Doug Christie’s Wife Has An Odd Way To Tell If He’s Cheated Or Not

Black Sports Online

So apparently Doug Christie’s wife checks his balls to see if he’s cheated on her. Listen, I’m no authority on marriage, but I think if Jackie Christie is grabbing Doug by the wings every time he steps in the house, their marriage may need a little more trust. Jackie does say that in their 20 years of marriage she’s sure Doug has remained faithful. But if you’re tugging at his sack like a goddamn piñata to see if anything’s left, you may want to either implement a Hall Pass or add the Find My Friends app.

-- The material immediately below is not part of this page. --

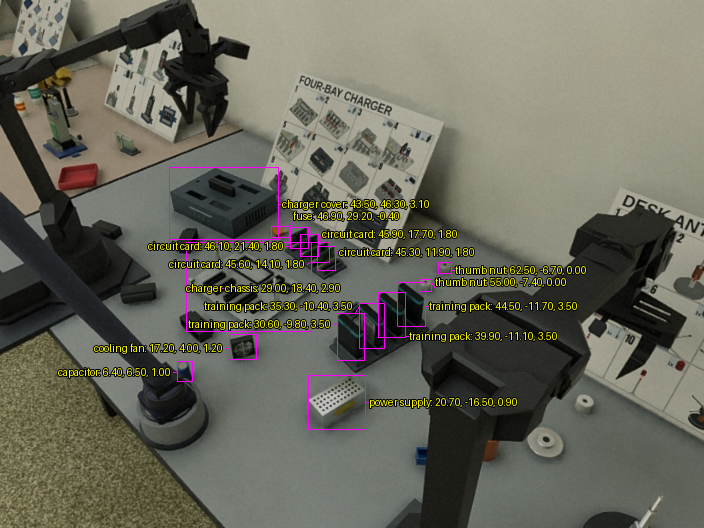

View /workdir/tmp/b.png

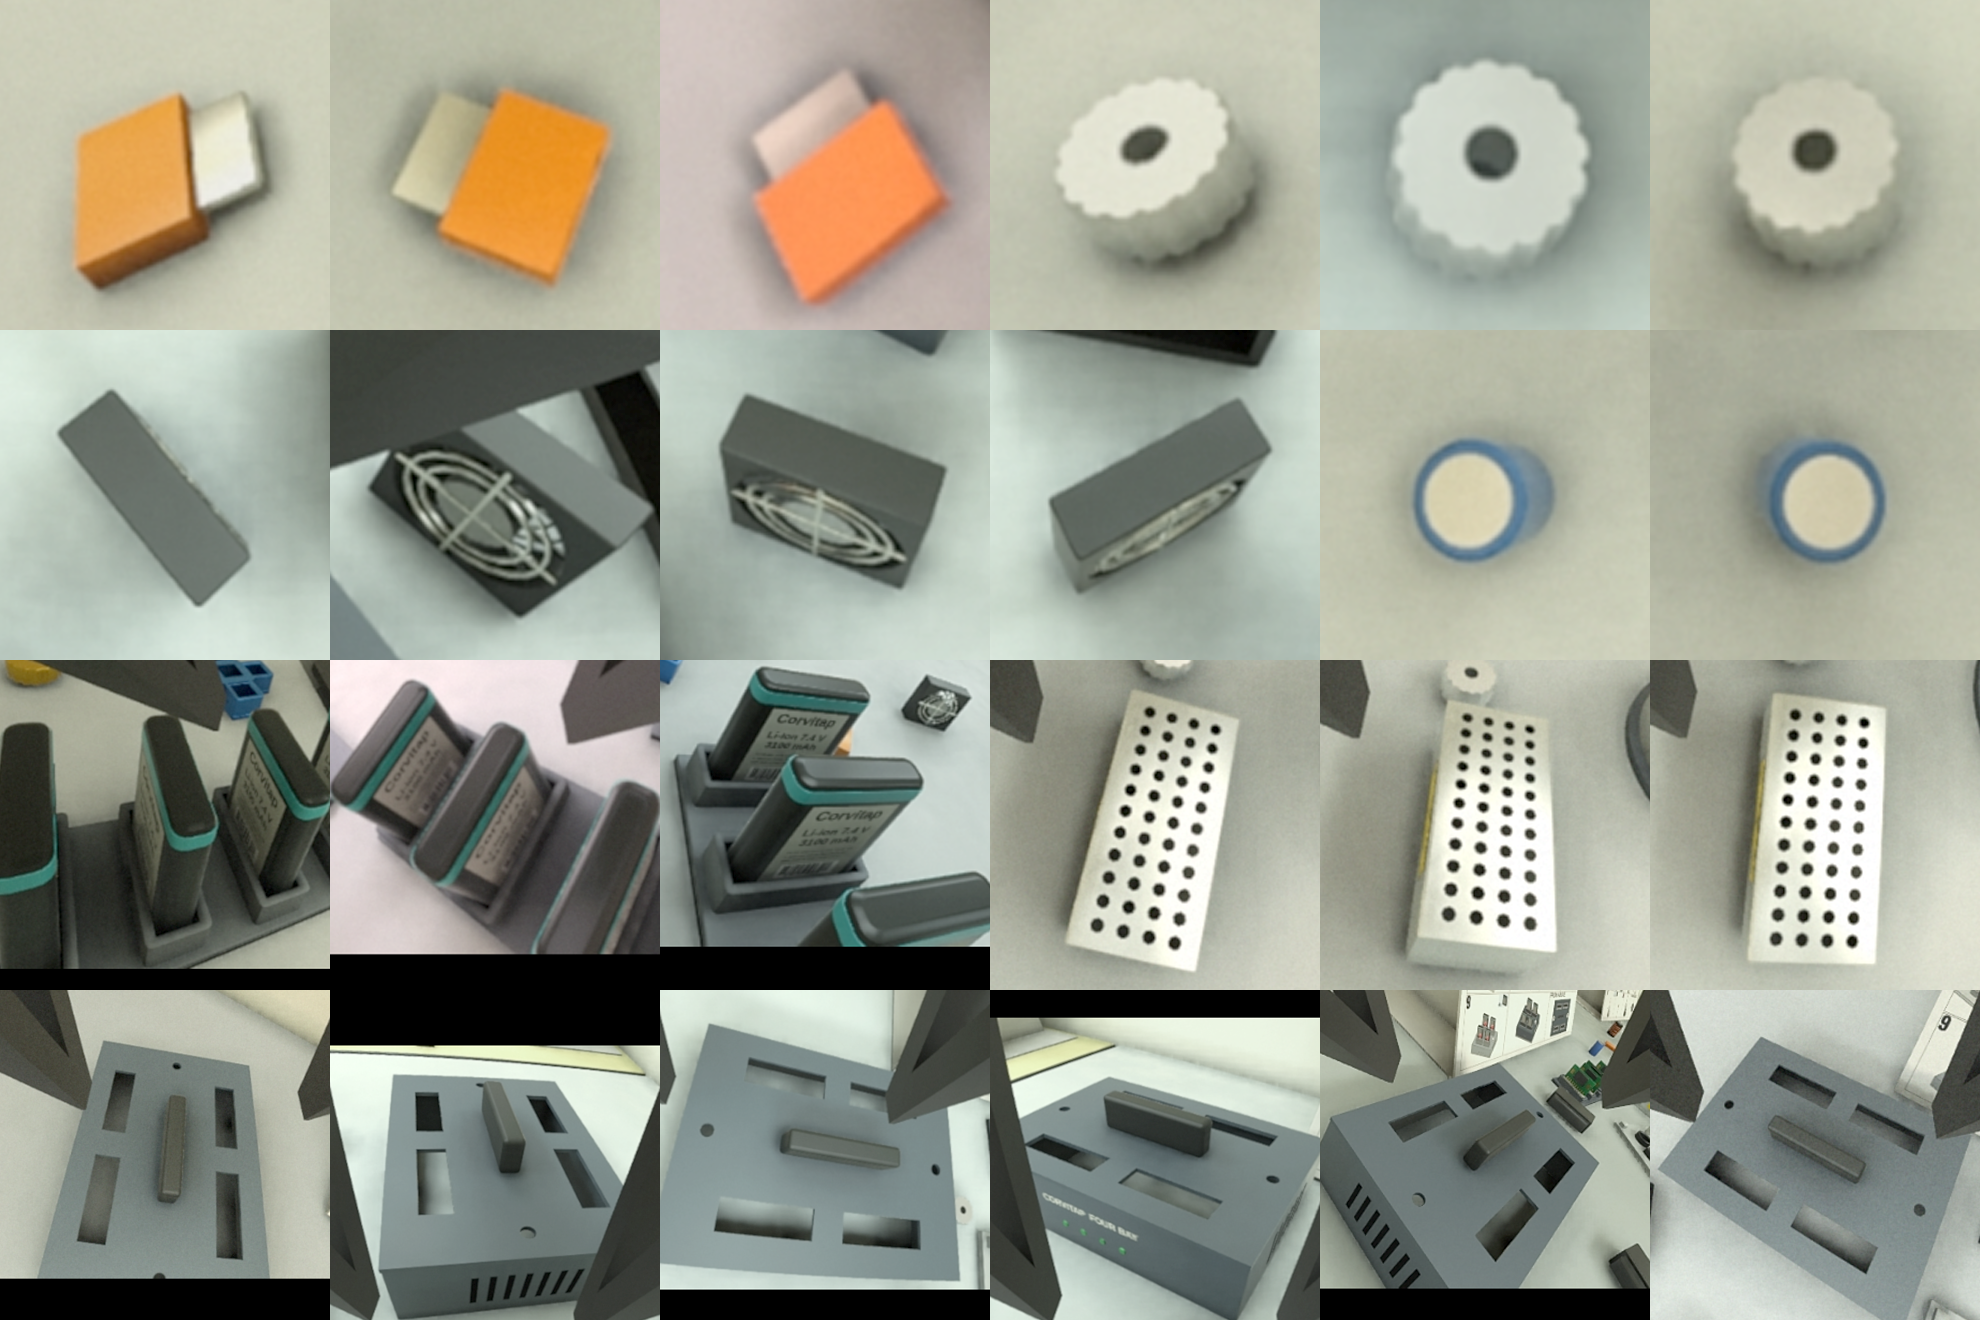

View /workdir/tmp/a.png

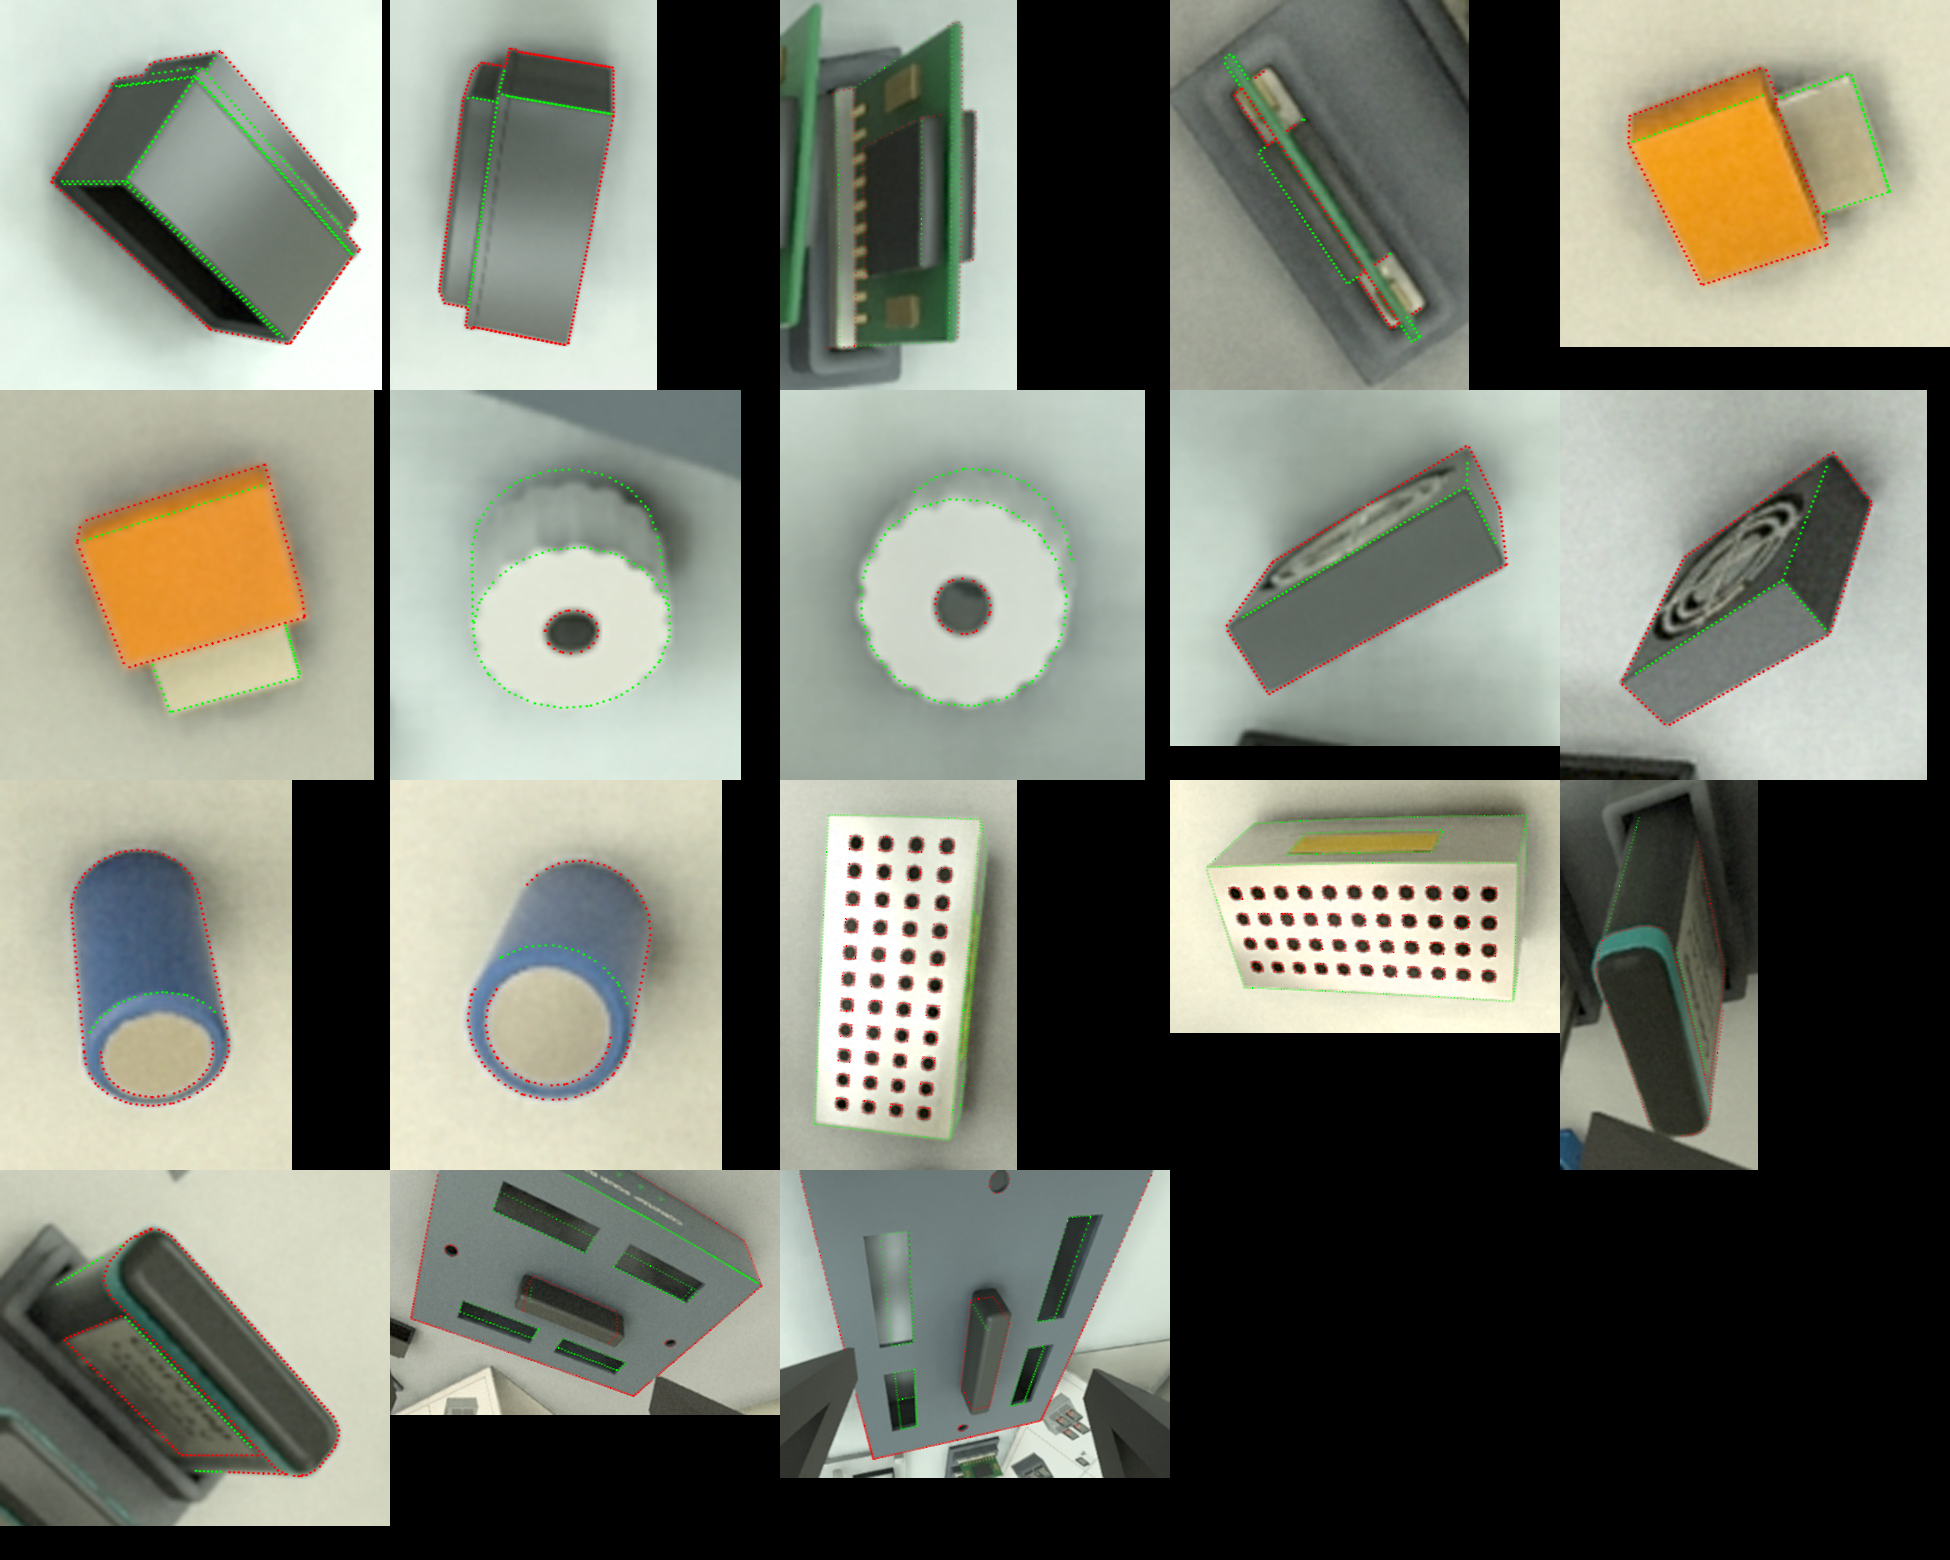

Also does this system even work? How can you tell for sure? There’s no way Jackie Christie would’ve been able to handle George Costanza. Not that George would be going around snagging chicks, but because he suffers from the common problem known as shrinkage. Any time Costanza got out of that shower Jackie would suspect outside assistance.

*Jackie walks in bathroom, George is masturbating”

“Oh my God.”

*Jackie slips and falls, hits her head*

*She wakes up in the hospital*

“I walk in and my husband is treating his body like an AMUSEMENT PARK.”

George whispers: “It’s genius, Jerry, genius. This is my way out of the marriage!”

It’s a good thing Doug Christie doesn’t fear commitment or he’d be hoarding Glamour magazines just hoping to get caught.